While things are projected to get worse, there have already been an uptick in weather-related disasters across the country, particularly floods. That comes with a human toll, and a large hit to the wallet.
The dollar impact is chronicled in a new report from the Parliamentary Budget Officer, which show a 40 per cent increase over the last decade from the federal Disaster Financial Assistance Arrangements program. That fund is most often called on following floods given the historic lack of private insurance to cover such disasters.
In the 10-year period from 2005 to 2014, the DFAA reimbursed provinces some $4.1 billion versus $2.9 billion from 1995 to 2004.
Since its founding in the 1970s, the program has seen increasing demands.

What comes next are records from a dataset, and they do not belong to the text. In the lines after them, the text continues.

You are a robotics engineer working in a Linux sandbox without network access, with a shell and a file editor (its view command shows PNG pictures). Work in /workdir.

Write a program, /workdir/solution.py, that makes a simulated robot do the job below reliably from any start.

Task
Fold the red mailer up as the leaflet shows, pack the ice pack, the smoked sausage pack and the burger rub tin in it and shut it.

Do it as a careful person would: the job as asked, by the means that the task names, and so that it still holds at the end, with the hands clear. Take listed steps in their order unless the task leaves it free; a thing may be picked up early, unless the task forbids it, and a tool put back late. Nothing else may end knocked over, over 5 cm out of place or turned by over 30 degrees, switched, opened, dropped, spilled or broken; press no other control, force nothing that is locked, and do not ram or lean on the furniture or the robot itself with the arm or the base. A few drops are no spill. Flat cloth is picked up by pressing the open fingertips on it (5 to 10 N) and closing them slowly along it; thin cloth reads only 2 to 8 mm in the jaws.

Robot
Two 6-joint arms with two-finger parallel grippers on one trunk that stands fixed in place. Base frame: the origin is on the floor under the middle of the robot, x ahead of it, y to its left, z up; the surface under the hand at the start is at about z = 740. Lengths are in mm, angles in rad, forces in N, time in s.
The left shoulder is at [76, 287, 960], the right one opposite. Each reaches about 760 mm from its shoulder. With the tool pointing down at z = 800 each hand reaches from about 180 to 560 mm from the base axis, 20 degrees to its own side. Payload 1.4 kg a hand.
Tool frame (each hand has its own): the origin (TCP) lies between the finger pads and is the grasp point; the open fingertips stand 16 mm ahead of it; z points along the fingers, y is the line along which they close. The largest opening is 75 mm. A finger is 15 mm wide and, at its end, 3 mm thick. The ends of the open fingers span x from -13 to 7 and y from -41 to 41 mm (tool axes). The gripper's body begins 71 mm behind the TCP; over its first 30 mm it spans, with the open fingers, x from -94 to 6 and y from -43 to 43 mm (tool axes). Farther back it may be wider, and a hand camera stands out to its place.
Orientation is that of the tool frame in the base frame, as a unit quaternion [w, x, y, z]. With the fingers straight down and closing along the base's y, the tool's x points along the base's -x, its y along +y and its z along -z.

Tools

Inflated to 2014 values, the average DFAA cost from 1970 to 1994 amounted to $54 million per year; between 1995 and 2004, this annual average cost had risen to $291 million, and between 2005 and 2014, it reached $410 million per year. Now the PBO is predicting that to rise dramatically to $902 million annually for the next five years, three-quarters of the claims related to flooding, largely in Alberta and Saskatchewan.
Battling greenhouse gases is one thing, but in the near term, wallets will take a beating beyond whatever useful – and decidedly useless tax grabs – measures governments come up with.